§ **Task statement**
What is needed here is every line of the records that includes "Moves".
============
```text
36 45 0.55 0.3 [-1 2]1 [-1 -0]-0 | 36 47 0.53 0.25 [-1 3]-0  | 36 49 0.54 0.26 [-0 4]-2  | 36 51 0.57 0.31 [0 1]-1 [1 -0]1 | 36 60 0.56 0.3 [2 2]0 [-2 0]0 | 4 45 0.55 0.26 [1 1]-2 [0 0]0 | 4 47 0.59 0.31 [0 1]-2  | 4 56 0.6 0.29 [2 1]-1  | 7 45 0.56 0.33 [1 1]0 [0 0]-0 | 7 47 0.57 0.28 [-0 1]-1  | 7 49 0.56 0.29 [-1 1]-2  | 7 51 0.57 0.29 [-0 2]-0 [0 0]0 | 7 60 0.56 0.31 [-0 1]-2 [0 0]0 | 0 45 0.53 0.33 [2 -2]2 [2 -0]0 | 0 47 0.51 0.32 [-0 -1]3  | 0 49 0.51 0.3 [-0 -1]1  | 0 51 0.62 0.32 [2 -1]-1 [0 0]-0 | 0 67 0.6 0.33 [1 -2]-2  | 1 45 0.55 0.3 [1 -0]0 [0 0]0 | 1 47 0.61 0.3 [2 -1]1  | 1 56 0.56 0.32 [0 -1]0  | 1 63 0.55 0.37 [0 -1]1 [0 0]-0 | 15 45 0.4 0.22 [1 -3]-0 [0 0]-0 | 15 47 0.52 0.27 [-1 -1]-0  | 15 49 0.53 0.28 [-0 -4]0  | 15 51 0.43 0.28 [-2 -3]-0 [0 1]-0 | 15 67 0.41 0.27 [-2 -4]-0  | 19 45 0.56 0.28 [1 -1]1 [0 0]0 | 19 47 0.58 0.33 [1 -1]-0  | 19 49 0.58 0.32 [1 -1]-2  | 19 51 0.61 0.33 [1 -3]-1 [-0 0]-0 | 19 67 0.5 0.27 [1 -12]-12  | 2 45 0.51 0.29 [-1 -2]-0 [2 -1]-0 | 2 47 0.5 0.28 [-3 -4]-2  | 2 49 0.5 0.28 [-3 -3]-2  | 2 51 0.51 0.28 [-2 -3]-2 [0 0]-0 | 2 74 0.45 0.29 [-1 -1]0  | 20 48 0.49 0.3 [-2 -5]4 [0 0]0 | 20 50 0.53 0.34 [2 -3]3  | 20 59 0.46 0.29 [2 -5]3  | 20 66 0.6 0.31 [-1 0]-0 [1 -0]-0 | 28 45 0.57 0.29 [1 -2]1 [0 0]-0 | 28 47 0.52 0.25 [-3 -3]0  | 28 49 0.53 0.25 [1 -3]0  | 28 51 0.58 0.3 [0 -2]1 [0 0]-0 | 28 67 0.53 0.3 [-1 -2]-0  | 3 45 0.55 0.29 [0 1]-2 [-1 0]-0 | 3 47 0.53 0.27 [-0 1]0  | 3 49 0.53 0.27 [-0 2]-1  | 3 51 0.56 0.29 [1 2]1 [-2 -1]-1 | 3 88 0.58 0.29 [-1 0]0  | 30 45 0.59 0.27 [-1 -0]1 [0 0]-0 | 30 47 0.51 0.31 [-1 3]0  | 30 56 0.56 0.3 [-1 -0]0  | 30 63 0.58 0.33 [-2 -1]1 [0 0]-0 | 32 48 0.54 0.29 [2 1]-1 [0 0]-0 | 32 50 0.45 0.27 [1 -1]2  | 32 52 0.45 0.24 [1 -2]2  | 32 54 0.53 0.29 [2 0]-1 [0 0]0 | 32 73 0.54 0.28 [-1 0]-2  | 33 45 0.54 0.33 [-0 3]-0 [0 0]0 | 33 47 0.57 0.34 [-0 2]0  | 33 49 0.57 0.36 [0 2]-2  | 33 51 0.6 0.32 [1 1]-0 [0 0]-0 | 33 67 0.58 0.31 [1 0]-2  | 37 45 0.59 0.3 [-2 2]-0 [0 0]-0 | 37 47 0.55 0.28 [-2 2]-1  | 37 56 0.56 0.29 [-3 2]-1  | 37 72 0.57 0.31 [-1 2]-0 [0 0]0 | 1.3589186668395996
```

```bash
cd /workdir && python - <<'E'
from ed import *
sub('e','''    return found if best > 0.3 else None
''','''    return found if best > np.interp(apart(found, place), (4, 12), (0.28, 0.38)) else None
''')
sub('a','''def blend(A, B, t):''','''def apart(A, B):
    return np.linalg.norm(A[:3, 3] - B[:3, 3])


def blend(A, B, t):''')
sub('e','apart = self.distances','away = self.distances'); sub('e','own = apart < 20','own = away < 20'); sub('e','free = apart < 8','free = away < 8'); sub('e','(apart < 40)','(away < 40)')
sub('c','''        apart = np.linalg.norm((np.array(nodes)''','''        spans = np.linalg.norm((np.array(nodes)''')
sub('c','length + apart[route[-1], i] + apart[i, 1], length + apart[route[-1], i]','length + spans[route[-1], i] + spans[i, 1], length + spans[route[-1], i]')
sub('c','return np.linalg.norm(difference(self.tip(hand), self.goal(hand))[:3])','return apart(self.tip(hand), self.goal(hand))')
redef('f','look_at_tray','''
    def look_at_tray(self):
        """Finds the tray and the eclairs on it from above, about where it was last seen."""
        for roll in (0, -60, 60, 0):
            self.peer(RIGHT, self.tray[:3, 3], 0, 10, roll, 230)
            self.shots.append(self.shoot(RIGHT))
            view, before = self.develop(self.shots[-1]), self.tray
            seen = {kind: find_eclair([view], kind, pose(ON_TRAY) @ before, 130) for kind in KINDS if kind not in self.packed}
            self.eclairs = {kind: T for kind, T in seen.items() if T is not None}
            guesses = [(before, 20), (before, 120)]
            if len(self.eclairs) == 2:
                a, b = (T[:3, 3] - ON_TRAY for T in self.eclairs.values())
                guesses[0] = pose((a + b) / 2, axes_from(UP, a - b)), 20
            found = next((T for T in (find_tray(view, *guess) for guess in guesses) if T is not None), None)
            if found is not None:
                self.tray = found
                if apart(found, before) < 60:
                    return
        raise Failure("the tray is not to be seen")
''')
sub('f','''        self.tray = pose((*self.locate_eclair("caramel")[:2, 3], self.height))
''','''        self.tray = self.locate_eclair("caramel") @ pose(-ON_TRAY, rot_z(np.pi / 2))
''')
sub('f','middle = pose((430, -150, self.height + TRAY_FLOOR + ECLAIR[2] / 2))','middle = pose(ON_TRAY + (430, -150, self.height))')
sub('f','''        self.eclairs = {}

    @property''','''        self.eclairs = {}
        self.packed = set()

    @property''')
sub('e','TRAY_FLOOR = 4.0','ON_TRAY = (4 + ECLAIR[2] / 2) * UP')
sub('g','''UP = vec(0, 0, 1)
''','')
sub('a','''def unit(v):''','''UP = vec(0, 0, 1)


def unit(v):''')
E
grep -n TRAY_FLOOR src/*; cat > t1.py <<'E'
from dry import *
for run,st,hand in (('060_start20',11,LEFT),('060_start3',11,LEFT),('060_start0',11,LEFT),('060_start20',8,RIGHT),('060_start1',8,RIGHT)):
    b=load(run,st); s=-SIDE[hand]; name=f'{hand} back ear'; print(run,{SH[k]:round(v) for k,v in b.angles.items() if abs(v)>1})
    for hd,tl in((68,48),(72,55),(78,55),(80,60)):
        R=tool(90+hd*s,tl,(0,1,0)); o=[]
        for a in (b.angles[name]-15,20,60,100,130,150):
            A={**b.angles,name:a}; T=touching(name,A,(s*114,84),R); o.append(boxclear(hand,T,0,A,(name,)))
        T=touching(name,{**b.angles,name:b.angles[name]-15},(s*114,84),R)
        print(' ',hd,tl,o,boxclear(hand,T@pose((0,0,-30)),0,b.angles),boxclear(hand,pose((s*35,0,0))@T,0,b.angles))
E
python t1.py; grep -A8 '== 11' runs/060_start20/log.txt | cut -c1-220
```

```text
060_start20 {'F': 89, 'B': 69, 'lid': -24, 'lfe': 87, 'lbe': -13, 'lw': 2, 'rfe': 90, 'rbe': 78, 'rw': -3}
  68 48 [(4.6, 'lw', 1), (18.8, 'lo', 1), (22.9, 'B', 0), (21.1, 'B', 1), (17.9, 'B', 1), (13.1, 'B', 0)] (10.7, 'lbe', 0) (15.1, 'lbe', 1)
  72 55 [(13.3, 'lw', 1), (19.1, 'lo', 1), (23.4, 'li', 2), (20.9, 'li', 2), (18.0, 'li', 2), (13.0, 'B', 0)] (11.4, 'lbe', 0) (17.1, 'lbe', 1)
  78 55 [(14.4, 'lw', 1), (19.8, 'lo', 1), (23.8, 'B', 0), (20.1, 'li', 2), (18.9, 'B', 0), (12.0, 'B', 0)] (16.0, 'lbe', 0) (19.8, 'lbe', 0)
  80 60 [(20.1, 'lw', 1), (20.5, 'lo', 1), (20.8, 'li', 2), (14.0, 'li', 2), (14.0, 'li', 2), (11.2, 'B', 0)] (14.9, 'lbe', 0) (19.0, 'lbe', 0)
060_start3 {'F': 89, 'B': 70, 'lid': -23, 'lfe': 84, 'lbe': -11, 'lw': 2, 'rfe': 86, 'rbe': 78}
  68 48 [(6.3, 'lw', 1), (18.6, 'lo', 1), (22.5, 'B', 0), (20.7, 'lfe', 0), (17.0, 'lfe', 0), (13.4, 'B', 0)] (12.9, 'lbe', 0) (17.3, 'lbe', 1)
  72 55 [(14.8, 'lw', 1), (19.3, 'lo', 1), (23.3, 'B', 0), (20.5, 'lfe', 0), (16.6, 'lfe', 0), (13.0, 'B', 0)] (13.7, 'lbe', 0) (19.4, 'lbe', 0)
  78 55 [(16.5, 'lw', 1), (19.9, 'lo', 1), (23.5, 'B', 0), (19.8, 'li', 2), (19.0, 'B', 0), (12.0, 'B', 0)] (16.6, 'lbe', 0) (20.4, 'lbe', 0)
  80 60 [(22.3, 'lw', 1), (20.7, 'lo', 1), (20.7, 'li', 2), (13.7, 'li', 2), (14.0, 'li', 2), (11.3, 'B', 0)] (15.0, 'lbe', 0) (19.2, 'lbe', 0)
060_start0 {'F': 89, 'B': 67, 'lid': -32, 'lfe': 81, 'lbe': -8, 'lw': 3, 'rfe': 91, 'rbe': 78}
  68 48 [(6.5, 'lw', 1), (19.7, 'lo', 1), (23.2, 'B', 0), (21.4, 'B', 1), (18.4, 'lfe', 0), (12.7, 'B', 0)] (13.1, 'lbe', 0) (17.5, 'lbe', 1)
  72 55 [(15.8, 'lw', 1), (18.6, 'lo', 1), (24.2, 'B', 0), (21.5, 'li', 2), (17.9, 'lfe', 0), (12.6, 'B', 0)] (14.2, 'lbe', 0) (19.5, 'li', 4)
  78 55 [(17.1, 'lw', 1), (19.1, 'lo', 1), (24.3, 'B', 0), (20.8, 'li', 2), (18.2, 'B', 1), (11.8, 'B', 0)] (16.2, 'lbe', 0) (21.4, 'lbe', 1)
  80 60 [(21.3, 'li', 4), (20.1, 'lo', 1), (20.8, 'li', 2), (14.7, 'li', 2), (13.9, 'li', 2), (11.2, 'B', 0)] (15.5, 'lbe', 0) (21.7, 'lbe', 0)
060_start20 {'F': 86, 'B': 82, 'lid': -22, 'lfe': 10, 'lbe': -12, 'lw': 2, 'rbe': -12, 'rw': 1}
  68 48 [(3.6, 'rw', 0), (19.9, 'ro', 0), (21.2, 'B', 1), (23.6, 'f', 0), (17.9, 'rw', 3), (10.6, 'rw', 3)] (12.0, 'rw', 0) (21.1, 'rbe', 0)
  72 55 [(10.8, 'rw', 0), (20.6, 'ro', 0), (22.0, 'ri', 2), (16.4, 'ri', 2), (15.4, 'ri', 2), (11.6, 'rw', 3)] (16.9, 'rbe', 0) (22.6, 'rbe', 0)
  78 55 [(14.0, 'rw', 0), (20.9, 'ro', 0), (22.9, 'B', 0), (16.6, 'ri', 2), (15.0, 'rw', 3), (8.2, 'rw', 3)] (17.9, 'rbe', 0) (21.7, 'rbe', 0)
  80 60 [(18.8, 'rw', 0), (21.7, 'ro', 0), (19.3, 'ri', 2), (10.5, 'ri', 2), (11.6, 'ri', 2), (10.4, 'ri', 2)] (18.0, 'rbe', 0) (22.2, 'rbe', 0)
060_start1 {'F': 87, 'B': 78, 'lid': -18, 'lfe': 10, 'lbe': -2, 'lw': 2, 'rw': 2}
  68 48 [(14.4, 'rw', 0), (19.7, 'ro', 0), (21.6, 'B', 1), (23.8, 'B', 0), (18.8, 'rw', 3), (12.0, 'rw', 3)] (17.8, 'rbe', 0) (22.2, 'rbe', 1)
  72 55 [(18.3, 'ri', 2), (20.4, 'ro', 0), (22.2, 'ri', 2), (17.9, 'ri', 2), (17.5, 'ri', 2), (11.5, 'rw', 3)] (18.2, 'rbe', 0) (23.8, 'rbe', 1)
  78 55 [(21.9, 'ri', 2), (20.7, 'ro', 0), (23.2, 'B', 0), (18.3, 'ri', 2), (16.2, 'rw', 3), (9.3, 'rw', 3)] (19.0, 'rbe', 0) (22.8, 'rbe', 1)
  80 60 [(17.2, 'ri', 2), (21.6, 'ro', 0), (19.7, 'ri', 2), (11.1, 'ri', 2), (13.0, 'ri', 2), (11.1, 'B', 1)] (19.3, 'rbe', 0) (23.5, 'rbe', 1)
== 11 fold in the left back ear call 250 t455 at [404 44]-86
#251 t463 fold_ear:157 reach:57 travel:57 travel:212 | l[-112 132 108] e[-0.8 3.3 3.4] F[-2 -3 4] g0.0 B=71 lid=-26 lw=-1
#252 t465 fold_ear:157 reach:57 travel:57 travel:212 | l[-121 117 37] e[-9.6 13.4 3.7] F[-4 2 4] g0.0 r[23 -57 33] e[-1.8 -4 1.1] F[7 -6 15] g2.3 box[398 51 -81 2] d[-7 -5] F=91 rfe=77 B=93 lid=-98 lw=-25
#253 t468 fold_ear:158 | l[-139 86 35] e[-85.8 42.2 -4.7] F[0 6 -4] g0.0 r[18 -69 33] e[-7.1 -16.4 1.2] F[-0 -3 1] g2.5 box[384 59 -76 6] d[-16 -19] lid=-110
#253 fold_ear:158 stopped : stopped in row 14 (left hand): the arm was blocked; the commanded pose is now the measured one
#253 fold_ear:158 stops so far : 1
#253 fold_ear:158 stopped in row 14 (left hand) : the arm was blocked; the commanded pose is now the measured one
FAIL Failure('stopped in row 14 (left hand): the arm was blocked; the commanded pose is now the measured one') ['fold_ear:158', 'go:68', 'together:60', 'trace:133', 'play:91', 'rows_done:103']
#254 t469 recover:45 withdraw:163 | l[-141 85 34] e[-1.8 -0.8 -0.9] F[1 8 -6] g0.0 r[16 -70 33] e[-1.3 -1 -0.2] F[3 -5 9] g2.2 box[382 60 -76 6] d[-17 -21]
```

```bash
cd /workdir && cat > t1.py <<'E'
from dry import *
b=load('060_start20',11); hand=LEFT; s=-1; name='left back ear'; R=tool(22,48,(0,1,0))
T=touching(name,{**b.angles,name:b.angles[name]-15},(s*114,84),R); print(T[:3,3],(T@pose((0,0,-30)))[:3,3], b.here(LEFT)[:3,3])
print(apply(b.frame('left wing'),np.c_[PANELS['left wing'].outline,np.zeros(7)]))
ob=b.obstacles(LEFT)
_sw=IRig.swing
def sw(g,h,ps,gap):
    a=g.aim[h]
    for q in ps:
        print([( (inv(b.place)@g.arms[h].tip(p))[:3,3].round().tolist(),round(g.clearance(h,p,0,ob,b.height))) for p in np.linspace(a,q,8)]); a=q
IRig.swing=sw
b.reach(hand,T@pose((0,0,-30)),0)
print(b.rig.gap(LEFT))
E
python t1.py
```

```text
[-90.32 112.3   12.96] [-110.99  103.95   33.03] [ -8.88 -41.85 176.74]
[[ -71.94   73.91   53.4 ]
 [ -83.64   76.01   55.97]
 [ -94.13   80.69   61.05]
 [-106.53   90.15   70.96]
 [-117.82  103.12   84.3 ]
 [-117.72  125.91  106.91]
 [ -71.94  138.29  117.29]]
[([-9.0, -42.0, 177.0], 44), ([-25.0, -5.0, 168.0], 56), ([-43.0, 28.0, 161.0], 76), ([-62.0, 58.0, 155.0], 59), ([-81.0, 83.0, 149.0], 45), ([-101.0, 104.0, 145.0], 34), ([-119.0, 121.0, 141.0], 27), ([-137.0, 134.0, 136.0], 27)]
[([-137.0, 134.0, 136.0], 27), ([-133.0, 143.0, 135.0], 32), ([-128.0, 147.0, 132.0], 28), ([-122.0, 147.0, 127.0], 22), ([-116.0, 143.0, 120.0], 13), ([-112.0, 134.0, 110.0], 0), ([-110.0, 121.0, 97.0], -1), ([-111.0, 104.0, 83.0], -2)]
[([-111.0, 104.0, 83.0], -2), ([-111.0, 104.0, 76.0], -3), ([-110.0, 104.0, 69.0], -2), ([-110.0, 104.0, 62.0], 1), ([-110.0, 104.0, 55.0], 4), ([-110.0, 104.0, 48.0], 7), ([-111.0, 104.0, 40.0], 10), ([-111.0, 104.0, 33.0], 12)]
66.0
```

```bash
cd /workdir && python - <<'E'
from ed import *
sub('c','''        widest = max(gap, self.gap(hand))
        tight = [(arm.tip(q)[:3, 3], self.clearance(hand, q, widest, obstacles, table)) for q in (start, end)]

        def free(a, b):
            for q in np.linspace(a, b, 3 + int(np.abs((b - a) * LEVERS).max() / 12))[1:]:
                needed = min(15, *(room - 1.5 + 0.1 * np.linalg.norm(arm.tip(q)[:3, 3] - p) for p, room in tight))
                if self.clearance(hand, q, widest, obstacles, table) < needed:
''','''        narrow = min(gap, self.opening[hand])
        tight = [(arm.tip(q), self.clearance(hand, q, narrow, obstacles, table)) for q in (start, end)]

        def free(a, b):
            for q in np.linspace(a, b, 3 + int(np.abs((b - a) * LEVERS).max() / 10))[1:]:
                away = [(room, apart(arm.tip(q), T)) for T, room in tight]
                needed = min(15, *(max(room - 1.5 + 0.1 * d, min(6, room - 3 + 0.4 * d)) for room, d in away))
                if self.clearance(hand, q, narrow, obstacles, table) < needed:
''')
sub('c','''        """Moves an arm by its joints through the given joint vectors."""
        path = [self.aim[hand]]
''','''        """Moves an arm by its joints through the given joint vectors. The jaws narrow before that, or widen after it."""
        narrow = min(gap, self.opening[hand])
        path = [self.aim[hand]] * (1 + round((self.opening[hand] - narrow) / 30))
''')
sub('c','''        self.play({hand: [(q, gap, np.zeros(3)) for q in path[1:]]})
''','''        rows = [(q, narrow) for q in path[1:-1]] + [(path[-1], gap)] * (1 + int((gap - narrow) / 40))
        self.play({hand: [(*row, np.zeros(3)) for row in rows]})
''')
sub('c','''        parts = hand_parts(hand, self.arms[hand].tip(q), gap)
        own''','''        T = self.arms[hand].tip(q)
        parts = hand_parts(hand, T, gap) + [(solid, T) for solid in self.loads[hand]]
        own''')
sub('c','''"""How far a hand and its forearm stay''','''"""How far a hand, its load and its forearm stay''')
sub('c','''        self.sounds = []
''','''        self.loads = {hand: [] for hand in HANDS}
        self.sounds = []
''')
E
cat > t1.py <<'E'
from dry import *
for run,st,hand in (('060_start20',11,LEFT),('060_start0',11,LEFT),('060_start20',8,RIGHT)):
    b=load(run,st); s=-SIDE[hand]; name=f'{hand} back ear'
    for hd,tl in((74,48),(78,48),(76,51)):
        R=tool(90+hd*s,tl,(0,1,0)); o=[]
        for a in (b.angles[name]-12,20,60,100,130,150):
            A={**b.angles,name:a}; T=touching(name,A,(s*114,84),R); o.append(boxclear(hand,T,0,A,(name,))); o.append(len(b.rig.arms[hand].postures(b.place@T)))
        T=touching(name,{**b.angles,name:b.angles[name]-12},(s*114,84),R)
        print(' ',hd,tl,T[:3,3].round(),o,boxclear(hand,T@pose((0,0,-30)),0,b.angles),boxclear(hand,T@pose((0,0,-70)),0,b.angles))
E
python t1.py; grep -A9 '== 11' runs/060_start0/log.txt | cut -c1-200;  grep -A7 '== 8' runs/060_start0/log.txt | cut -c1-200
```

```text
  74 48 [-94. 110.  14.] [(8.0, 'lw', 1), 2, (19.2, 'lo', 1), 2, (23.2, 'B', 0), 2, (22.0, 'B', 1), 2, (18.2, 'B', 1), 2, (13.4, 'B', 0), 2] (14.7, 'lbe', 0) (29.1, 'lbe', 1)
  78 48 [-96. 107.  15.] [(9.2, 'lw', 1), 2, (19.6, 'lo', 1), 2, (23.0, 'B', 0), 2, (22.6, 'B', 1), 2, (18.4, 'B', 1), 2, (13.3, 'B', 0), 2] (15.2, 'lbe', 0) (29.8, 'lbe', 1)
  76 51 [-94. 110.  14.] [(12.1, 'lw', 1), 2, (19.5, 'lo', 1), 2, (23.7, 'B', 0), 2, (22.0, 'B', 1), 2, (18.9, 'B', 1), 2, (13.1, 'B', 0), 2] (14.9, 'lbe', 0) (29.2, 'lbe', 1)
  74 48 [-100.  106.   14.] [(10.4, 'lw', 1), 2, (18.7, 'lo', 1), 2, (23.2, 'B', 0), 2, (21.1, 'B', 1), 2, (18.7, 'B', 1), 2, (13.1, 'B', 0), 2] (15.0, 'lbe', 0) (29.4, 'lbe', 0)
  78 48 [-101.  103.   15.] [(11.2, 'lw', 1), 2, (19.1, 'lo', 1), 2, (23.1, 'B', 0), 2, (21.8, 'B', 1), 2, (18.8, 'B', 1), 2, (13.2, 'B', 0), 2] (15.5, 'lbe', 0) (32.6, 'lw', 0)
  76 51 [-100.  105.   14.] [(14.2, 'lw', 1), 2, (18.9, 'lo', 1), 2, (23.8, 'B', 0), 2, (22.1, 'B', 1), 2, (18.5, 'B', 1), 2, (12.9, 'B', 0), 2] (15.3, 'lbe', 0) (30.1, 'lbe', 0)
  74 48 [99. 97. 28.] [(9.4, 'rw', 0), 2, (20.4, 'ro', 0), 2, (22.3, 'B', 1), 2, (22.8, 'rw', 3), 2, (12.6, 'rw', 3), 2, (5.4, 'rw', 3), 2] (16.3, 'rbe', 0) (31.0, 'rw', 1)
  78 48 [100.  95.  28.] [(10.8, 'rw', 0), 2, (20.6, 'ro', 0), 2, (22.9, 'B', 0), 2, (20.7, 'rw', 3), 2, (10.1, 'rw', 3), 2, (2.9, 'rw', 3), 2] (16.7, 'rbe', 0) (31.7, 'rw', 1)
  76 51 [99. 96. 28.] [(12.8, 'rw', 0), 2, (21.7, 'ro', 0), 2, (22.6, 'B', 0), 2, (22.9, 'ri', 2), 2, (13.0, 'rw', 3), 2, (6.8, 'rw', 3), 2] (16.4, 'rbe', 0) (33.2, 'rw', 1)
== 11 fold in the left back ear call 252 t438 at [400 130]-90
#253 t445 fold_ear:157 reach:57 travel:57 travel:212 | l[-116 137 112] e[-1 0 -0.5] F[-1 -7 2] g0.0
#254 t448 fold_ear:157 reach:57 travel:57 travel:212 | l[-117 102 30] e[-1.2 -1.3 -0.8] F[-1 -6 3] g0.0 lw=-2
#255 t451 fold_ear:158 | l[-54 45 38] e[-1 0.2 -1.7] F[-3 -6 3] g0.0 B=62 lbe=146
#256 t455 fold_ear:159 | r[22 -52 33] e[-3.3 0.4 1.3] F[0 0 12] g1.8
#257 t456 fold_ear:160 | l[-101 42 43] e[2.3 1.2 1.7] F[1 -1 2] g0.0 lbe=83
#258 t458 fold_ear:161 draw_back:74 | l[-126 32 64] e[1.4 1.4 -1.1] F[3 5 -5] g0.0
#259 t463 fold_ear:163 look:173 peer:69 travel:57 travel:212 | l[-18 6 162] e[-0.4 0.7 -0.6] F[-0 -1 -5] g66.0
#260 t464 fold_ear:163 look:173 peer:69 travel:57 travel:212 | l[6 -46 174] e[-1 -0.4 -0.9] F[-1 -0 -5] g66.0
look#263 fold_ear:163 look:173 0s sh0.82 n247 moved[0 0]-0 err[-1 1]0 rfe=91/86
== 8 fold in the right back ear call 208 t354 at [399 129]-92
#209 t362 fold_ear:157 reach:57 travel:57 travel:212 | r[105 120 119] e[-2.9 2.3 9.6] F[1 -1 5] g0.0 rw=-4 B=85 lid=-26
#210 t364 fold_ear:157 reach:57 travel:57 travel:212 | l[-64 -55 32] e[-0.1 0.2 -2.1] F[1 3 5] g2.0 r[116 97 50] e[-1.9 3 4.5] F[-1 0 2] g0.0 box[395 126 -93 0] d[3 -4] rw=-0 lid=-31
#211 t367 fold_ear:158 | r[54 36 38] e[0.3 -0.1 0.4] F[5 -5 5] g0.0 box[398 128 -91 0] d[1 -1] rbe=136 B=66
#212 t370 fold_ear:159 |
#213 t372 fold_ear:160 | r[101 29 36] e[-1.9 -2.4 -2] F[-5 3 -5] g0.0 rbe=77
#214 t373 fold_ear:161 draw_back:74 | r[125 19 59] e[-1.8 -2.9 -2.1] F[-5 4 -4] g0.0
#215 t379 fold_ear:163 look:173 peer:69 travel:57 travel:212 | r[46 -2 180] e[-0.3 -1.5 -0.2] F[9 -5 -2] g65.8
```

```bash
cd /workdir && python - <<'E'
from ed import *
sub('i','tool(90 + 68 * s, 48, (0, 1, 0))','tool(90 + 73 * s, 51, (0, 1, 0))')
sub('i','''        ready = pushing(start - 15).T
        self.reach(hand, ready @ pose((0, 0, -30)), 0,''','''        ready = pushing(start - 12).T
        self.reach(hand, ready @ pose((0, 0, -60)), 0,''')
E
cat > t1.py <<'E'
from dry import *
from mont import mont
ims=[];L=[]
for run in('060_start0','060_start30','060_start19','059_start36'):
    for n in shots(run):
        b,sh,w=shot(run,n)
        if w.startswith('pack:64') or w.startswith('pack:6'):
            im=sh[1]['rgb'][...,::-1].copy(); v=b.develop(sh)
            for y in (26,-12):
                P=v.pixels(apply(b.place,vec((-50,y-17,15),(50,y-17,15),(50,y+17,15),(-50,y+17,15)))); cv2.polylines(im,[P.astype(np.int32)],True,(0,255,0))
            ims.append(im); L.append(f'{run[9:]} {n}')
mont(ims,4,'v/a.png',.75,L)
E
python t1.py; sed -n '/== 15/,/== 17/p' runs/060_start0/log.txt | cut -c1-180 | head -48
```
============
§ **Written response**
sub('c','''        """Moves an arm by its joints through the given joint vectors."""
''','''        """Moves an arm by its joints through the given joint vectors. The jaws narrow before that, or widen after it."""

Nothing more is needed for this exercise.